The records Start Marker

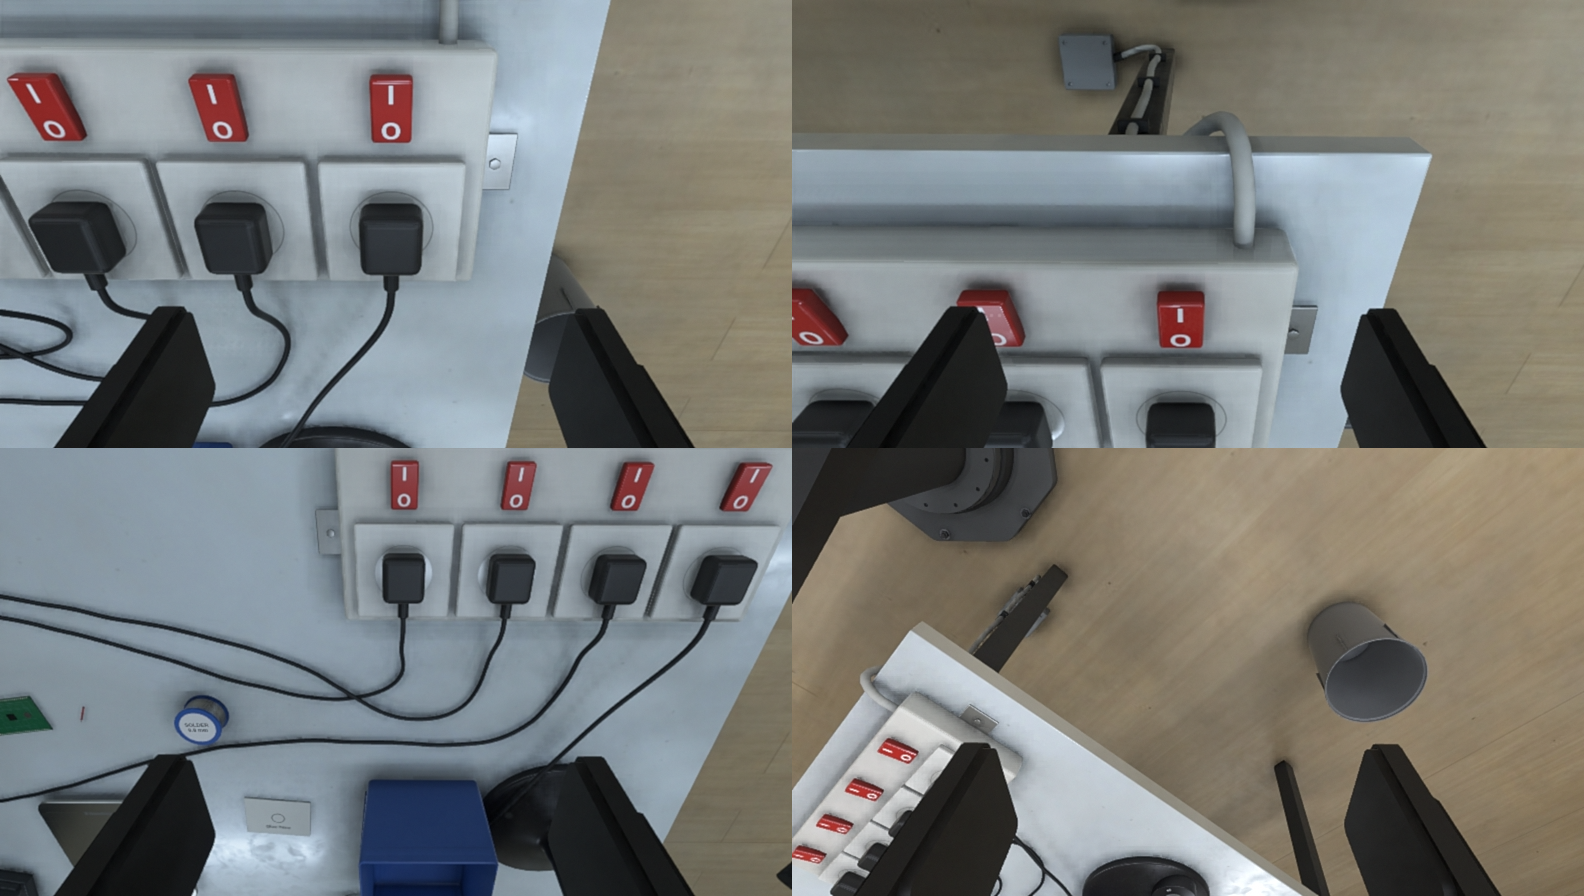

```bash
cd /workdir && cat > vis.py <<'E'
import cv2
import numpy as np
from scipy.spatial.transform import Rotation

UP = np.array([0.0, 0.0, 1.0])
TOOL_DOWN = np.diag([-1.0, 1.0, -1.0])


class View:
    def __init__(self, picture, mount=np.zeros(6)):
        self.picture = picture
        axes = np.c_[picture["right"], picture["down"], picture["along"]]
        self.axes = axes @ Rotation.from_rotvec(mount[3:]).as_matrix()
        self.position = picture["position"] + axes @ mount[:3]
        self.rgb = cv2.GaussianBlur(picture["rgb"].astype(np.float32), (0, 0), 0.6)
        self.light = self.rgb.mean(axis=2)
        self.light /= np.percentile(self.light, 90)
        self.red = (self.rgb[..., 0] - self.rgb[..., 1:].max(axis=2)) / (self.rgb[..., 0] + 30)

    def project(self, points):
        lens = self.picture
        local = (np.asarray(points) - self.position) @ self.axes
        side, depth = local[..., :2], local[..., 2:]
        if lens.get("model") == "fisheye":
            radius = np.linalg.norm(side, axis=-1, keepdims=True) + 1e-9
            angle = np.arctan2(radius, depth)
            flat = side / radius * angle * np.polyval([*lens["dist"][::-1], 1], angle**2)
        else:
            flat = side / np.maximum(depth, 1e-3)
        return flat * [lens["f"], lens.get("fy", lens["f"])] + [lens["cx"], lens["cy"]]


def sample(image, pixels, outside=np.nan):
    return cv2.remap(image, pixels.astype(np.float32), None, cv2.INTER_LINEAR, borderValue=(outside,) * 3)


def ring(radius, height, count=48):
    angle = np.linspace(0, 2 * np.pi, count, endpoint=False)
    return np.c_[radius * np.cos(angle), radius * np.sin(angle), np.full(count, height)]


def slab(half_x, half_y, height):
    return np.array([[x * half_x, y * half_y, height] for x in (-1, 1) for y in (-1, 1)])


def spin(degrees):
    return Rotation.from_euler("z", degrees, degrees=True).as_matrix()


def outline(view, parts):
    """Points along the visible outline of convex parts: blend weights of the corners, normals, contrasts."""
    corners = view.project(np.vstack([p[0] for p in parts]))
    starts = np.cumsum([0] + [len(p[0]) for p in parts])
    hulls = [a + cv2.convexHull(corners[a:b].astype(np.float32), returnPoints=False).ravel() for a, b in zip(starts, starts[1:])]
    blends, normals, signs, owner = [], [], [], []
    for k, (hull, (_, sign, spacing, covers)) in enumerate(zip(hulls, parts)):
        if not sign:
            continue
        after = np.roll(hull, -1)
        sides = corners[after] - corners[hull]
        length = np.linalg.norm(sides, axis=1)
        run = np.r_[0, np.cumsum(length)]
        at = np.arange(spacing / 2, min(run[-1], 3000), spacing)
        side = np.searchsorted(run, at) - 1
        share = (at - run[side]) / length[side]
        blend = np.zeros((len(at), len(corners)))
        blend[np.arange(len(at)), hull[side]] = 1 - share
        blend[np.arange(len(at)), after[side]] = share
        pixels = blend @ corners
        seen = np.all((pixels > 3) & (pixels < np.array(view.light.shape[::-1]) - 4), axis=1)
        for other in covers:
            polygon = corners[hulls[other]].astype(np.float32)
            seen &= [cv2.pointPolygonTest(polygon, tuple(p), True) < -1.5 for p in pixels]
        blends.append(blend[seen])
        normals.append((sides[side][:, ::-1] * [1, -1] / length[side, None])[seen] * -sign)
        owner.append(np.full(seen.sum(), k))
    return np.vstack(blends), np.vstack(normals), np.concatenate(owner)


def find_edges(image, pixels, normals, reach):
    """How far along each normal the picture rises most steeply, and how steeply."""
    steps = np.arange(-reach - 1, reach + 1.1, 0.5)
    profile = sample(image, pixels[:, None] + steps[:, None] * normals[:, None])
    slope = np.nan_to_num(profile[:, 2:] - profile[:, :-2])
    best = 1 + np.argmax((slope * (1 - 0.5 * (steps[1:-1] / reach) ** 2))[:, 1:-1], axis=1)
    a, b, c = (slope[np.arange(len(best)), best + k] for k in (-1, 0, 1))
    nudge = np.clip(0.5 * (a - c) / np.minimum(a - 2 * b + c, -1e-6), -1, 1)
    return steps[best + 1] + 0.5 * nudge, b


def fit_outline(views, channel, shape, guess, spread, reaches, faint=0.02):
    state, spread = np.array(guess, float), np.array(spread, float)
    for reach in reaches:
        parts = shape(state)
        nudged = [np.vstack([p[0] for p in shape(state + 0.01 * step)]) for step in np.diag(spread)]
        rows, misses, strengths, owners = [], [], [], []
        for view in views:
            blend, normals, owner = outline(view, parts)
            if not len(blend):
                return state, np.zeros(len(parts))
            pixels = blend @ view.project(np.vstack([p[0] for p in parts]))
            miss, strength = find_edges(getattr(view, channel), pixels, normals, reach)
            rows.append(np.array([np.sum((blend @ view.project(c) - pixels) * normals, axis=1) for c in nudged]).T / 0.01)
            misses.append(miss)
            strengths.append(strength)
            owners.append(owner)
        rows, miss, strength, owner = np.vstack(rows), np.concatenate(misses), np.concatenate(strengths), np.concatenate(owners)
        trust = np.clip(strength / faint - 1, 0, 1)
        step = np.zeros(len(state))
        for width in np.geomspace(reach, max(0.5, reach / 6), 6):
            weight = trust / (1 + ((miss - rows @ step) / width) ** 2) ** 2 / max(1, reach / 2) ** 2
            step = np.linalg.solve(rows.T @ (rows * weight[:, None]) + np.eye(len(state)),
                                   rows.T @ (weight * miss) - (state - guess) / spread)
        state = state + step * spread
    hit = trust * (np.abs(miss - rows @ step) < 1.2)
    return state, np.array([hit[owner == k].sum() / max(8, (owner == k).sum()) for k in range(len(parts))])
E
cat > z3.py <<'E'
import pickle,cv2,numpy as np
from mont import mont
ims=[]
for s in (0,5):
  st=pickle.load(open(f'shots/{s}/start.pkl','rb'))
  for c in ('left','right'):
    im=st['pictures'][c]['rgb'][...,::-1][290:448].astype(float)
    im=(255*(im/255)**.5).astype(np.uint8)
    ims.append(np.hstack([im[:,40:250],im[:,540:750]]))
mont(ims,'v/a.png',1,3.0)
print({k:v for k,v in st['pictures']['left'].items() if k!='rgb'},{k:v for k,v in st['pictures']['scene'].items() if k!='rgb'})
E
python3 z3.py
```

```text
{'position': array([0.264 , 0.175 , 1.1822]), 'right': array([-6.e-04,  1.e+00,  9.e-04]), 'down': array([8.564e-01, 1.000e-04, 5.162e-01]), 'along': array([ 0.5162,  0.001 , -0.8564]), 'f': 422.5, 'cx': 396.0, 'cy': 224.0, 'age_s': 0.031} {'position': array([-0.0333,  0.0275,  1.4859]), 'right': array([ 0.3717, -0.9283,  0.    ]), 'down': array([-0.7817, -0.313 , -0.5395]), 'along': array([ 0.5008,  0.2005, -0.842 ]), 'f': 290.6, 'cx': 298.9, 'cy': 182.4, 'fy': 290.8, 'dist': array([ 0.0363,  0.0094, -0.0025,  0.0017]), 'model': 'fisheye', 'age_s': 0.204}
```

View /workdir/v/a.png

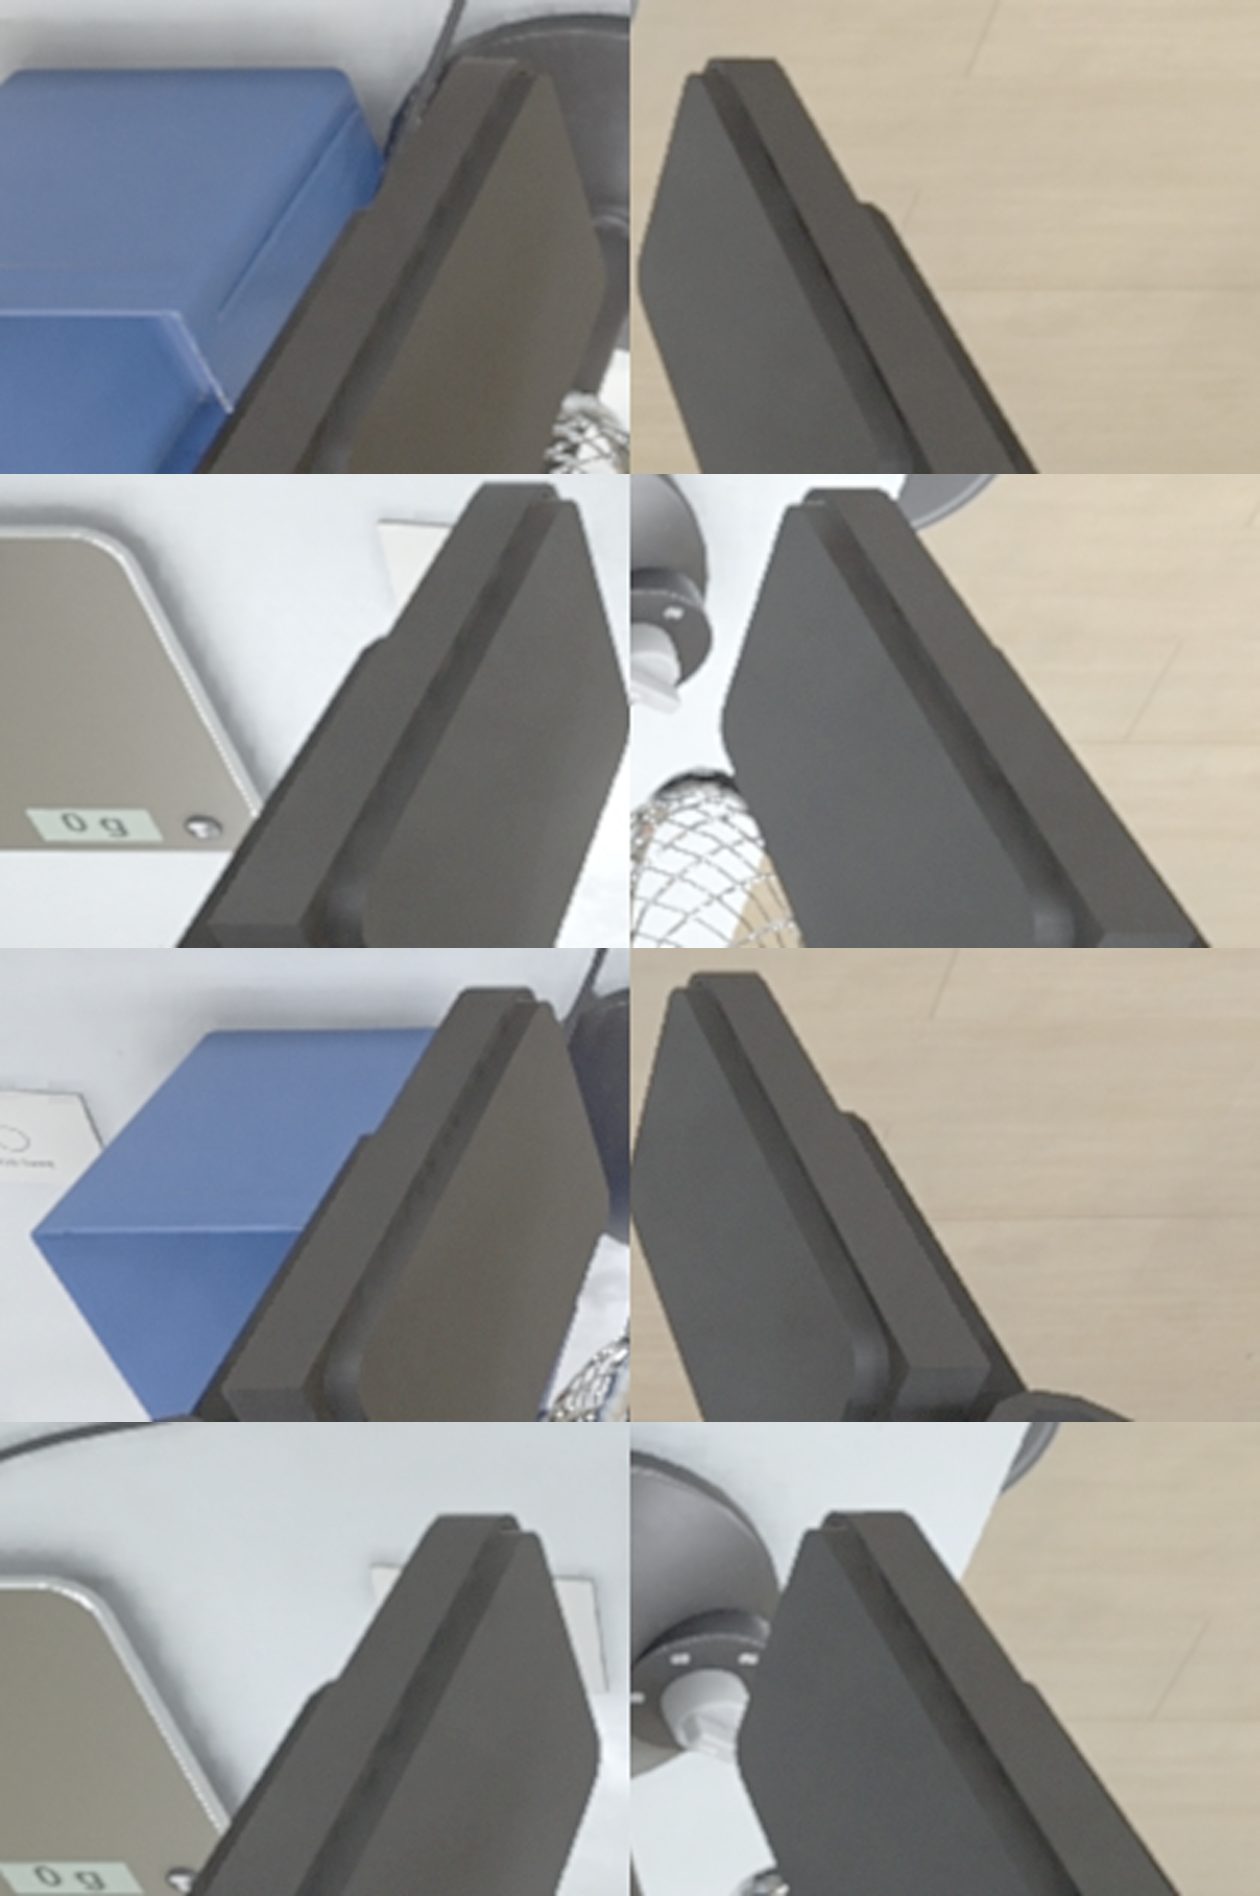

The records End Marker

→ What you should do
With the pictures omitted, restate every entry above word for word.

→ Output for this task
```bash
cd /workdir && cat > vis.py <<'E'
import cv2
import numpy as np
from scipy.spatial.transform import Rotation

UP = np.array([0.0, 0.0, 1.0])
TOOL_DOWN = np.diag([-1.0, 1.0, -1.0])


class View:
    def __init__(self, picture, mount=np.zeros(6)):
        self.picture = picture
        axes = np.c_[picture["right"], picture["down"], picture["along"]]
        self.axes = axes @ Rotation.from_rotvec(mount[3:]).as_matrix()
        self.position = picture["position"] + axes @ mount[:3]
        self.rgb = cv2.GaussianBlur(picture["rgb"].astype(np.float32), (0, 0), 0.6)
        self.light = self.rgb.mean(axis=2)
        self.light /= np.percentile(self.light, 90)
        self.red = (self.rgb[..., 0] - self.rgb[..., 1:].max(axis=2)) / (self.rgb[..., 0] + 30)

    def project(self, points):
        lens = self.picture
        local = (np.asarray(points) - self.position) @ self.axes
        side, depth = local[..., :2], local[..., 2:]
        if lens.get("model") == "fisheye":
            radius = np.linalg.norm(side, axis=-1, keepdims=True) + 1e-9
            angle = np.arctan2(radius, depth)
            flat = side / radius * angle * np.polyval([*lens["dist"][::-1], 1], angle**2)
        else:
            flat = side / np.maximum(depth, 1e-3)
        return flat * [lens["f"], lens.get("fy", lens["f"])] + [lens["cx"], lens["cy"]]


def sample(image, pixels, outside=np.nan):
    return cv2.remap(image, pixels.astype(np.float32), None, cv2.INTER_LINEAR, borderValue=(outside,) * 3)


def ring(radius, height, count=48):
    angle = np.linspace(0, 2 * np.pi, count, endpoint=False)
    return np.c_[radius * np.cos(angle), radius * np.sin(angle), np.full(count, height)]


def slab(half_x, half_y, height):
    return np.array([[x * half_x, y * half_y, height] for x in (-1, 1) for y in (-1, 1)])


def spin(degrees):
    return Rotation.from_euler("z", degrees, degrees=True).as_matrix()


def outline(view, parts):
    """Points along the visible outline of convex parts: blend weights of the corners, normals, contrasts."""
    corners = view.project(np.vstack([p[0] for p in parts]))
    starts = np.cumsum([0] + [len(p[0]) for p in parts])
    hulls = [a + cv2.convexHull(corners[a:b].astype(np.float32), returnPoints=False).ravel() for a, b in zip(starts, starts[1:])]
    blends, normals, signs, owner = [], [], [], []
    for k, (hull, (_, sign, spacing, covers)) in enumerate(zip(hulls, parts)):
        if not sign:
            continue
        after = np.roll(hull, -1)
        sides = corners[after] - corners[hull]
        length = np.linalg.norm(sides, axis=1)
        run = np.r_[0, np.cumsum(length)]
        at = np.arange(spacing / 2, min(run[-1], 3000), spacing)
        side = np.searchsorted(run, at) - 1
        share = (at - run[side]) / length[side]
        blend = np.zeros((len(at), len(corners)))
        blend[np.arange(len(at)), hull[side]] = 1 - share
        blend[np.arange(len(at)), after[side]] = share
        pixels = blend @ corners
        seen = np.all((pixels > 3) & (pixels < np.array(view.light.shape[::-1]) - 4), axis=1)
        for other in covers:
            polygon = corners[hulls[other]].astype(np.float32)
            seen &= [cv2.pointPolygonTest(polygon, tuple(p), True) < -1.5 for p in pixels]
        blends.append(blend[seen])
        normals.append((sides[side][:, ::-1] * [1, -1] / length[side, None])[seen] * -sign)
        owner.append(np.full(seen.sum(), k))
    return np.vstack(blends), np.vstack(normals), np.concatenate(owner)


def find_edges(image, pixels, normals, reach):
    """How far along each normal the picture rises most steeply, and how steeply."""
    steps = np.arange(-reach - 1, reach + 1.1, 0.5)
    profile = sample(image, pixels[:, None] + steps[:, None] * normals[:, None])
    slope = np.nan_to_num(profile[:, 2:] - profile[:, :-2])
    best = 1 + np.argmax((slope * (1 - 0.5 * (steps[1:-1] / reach) ** 2))[:, 1:-1], axis=1)
    a, b, c = (slope[np.arange(len(best)), best + k] for k in (-1, 0, 1))
    nudge = np.clip(0.5 * (a - c) / np.minimum(a - 2 * b + c, -1e-6), -1, 1)
    return steps[best + 1] + 0.5 * nudge, b


def fit_outline(views, channel, shape, guess, spread, reaches, faint=0.02):
    state, spread = np.array(guess, float), np.array(spread, float)
    for reach in reaches:
        parts = shape(state)
        nudged = [np.vstack([p[0] for p in shape(state + 0.01 * step)]) for step in np.diag(spread)]
        rows, misses, strengths, owners = [], [], [], []
        for view in views:
            blend, normals, owner = outline(view, parts)
            if not len(blend):
                return state, np.zeros(len(parts))
            pixels = blend @ view.project(np.vstack([p[0] for p in parts]))
            miss, strength = find_edges(getattr(view, channel), pixels, normals, reach)
            rows.append(np.array([np.sum((blend @ view.project(c) - pixels) * normals, axis=1) for c in nudged]).T / 0.01)
            misses.append(miss)
            strengths.append(strength)
            owners.append(owner)
        rows, miss, strength, owner = np.vstack(rows), np.concatenate(misses), np.concatenate(strengths), np.concatenate(owners)
        trust = np.clip(strength / faint - 1, 0, 1)
        step = np.zeros(len(state))
        for width in np.geomspace(reach, max(0.5, reach / 6), 6):
            weight = trust / (1 + ((miss - rows @ step) / width) ** 2) ** 2 / max(1, reach / 2) ** 2
            step = np.linalg.solve(rows.T @ (rows * weight[:, None]) + np.eye(len(state)),
                                   rows.T @ (weight * miss) - (state - guess) / spread)
        state = state + step * spread
    hit = trust * (np.abs(miss - rows @ step) < 1.2)
    return state, np.array([hit[owner == k].sum() / max(8, (owner == k).sum()) for k in range(len(parts))])
E
cat > z3.py <<'E'
import pickle,cv2,numpy as np
from mont import mont
ims=[]
for s in (0,5):
  st=pickle.load(open(f'shots/{s}/start.pkl','rb'))
  for c in ('left','right'):
    im=st['pictures'][c]['rgb'][...,::-1][290:448].astype(float)
    im=(255*(im/255)**.5).astype(np.uint8)
    ims.append(np.hstack([im[:,40:250],im[:,540:750]]))
mont(ims,'v/a.png',1,3.0)
print({k:v for k,v in st['pictures']['left'].items() if k!='rgb'},{k:v for k,v in st['pictures']['scene'].items() if k!='rgb'})
E
python3 z3.py
```

```text
{'position': array([0.264 , 0.175 , 1.1822]), 'right': array([-6.e-04,  1.e+00,  9.e-04]), 'down': array([8.564e-01, 1.000e-04, 5.162e-01]), 'along': array([ 0.5162,  0.001 , -0.8564]), 'f': 422.5, 'cx': 396.0, 'cy': 224.0, 'age_s': 0.031} {'position': array([-0.0333,  0.0275,  1.4859]), 'right': array([ 0.3717, -0.9283,  0.    ]), 'down': array([-0.7817, -0.313 , -0.5395]), 'along': array([ 0.5008,  0.2005, -0.842 ]), 'f': 290.6, 'cx': 298.9, 'cy': 182.4, 'fy': 290.8, 'dist': array([ 0.0363,  0.0094, -0.0025,  0.0017]), 'model': 'fisheye', 'age_s': 0.204}
```

View /workdir/v/a.png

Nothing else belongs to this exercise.